Ya hemos comentado otra comedia
de LeRoy en este Ojo, y aunque el
fondo conservador que subyace a la trama echa un poco para atrás, hay que
reconocer que para el desarrollo de la situación y la creación de algunos gags el director y sus guionistas tienen mano de
santo, porque, más allá de ese pensamiento que pasa como por sobre ascuas por
ciertos comportamiento que hoy escandalizan, la historia presenta un nivel de
liviandad irrespetuosa perfectamente encajable por la sociedad a la que se
dirige la obra. El ejército siempre ha sido un microcosmos en el que ha
funcionado muy bien el género de la comedia, como hemos visto reiteradamente en
este Ojo crítico, como es el caso de Operación Pacífico, de Blake Edwards,
por ejemplo, o, fuera de él, La novia era
él, de Hawks, sin venir más cerca, a ese M.A.S.H de Altman con la que la de
LeRoy guarda algún lejano parecido. Un licenciado del ejército, que regenta un bar, es
empujado por su esposa para solicitar un seguro al que, por haber sido militar,
tiene derecho, algo que él no quiere hacer, porque no quiere tener nada que
ver, ya, con el Ejército, el que no guarda especial buen recuerdo. Dicho y
hecho, la solicitud, en una escena muy graciosa en la que le ayudan a rellenar
el formulario, se convierte en una petición de alistamiento.

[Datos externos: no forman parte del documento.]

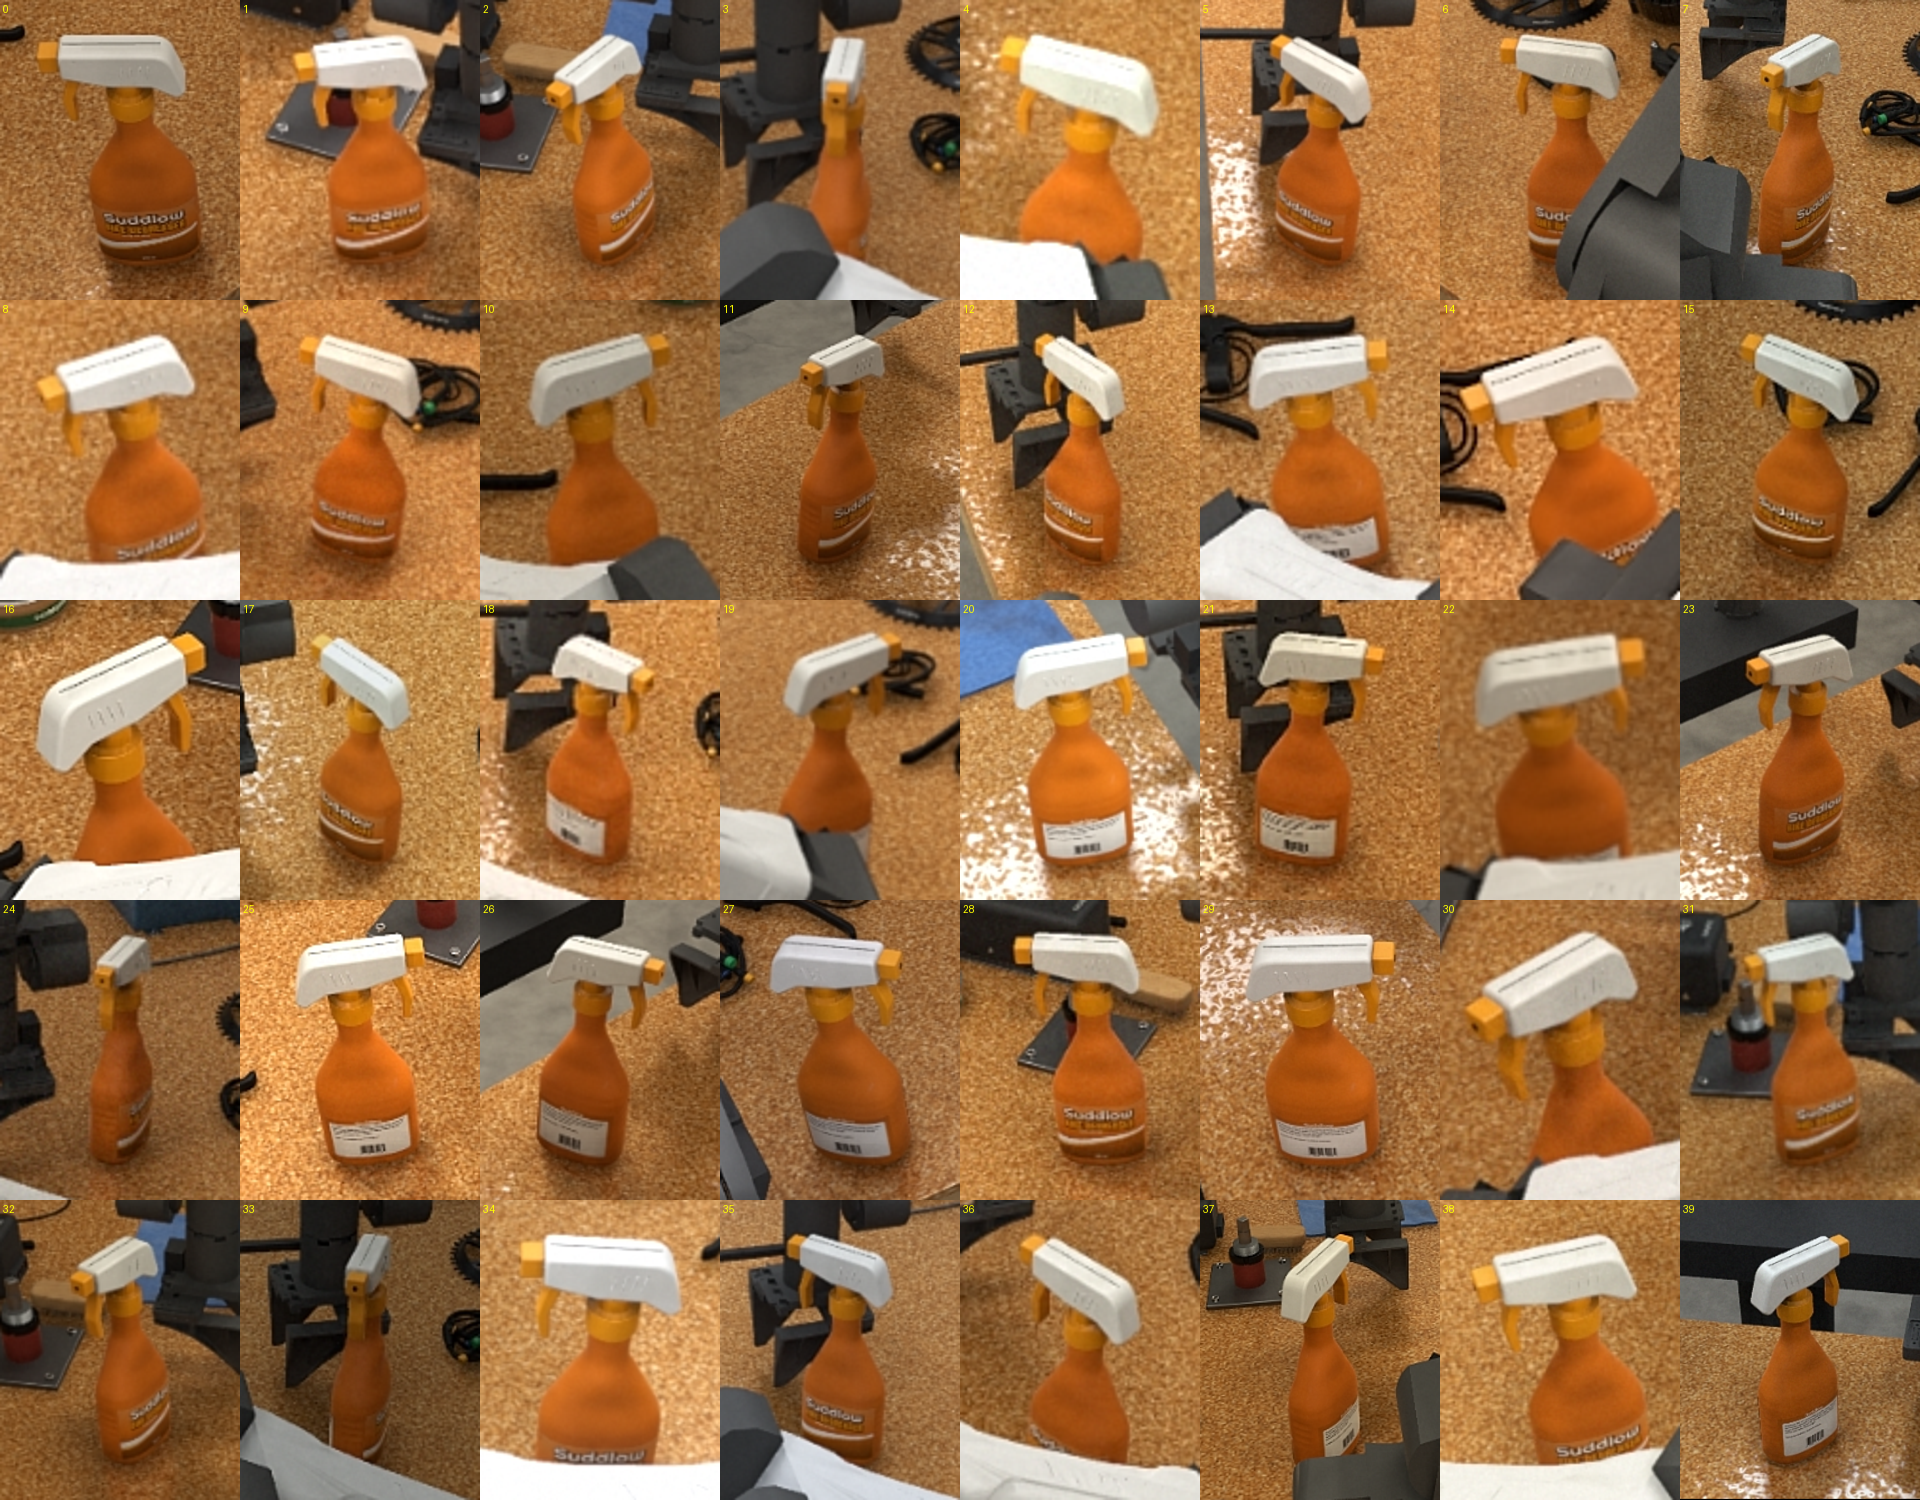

No solo vuelve al
Ejército, sino que lo hace, además, en una remota isla del Pacifico, cercana a
Japón, pero perdida en el mapa, donde hay un destacamento militar, olvidado del
mando, que lleva una vida de relajación y libertad absoluta al margen de
cualquier régimen propio de la milicia y completamente alejados de cualquier
atisbo de vida más o menos “civilizada”. Ese ambiente, los personajes, que
forman un coro lleno de secundarios fantásticos que le confieren una gracia
singular a esa vida regalada de los milicos en una isla paradisíaca, y el
espacio en que se desarrolla la acción se convierten en un atractivo de primera
magnitud para un soldado que llega a una base donde se encuentra con su antiguo
jefe, un Ernie Kovacs que, a pesar de su
sólida fama, no puede competir con un extraordinario Dick Shawn, quien carga
con todo el peso de la película. Es él a quien se le ocurre crear un balneario
junto a unas aguas termales para convertirlo en una suerte de resort al que
puedan ir a descansar, y recuperarse, gracias a sus aguas medicinales, los altos
mandos del ejército, hombres de negocios y todos aquellos que puedan permitirse
el lujo “asiático” que ofrece el hotel a sus visitantes. A partir de una
denuncia, se pone en marcha la maquinaria judicial militar para depurar las
responsabilidades a que haya lugar por la apertura del local, en el que no solo
se ha usado material militar, sino en el que los militares destacados en la isla
trabajan al margen de sus obligaciones militares. La aparición de una militar
que viene a “fiscalizar” la actividad de la base, y que provoca el consiguiente
alboroto hormonal en tropa y mandos, añade una dimensión jocosa que el guion
resuelve en términos muy conservadores y pacatos, pero que genéricamente
funcionan muy bien para el mecanismo. La película está llena de situaciones
divertidas, pero se trata, ya digo, de un humor blanco que no busca erosionar,
sino hacer pasar un rato entretenido riéndose de aquello que le merece un total
respeto, y se nota. En este tipo de películas, actores y actrices tienen un
cometido esencial, y en esta cumplen a la perfección, sobre todo el
protagonista, Dick Shawn, que consigue hacer verosímil un disparate monumental,
con esa aceptación fatalista de lo absurdo que, en vez de a la desesperación lo
lleva a la visión de un negocio floreciente, su especialidad. No es una comedia al estilo de las de Billy Wilder,
por supuesto, sino más cercana de Blake Edwards o de Pijama para dos y Confidencias
a media noche, de Delbert Mann y Michael Gordon, respectivamente, y, por
ello mismo, reconocible en un género amable que sabe atraer a los espectadores
a la lógica interna del disparate y seguir con interés el desarrollo de tan
absurda trama. Los exteriores permanentes en que está rodada la historia, además,
contribuyen, por su belleza, a redondear una historia que tiene, en el final
judicial, un desenlace a la altura de las mejores comedias, lo que deja a los
espectadores con un excelente sabor de boca.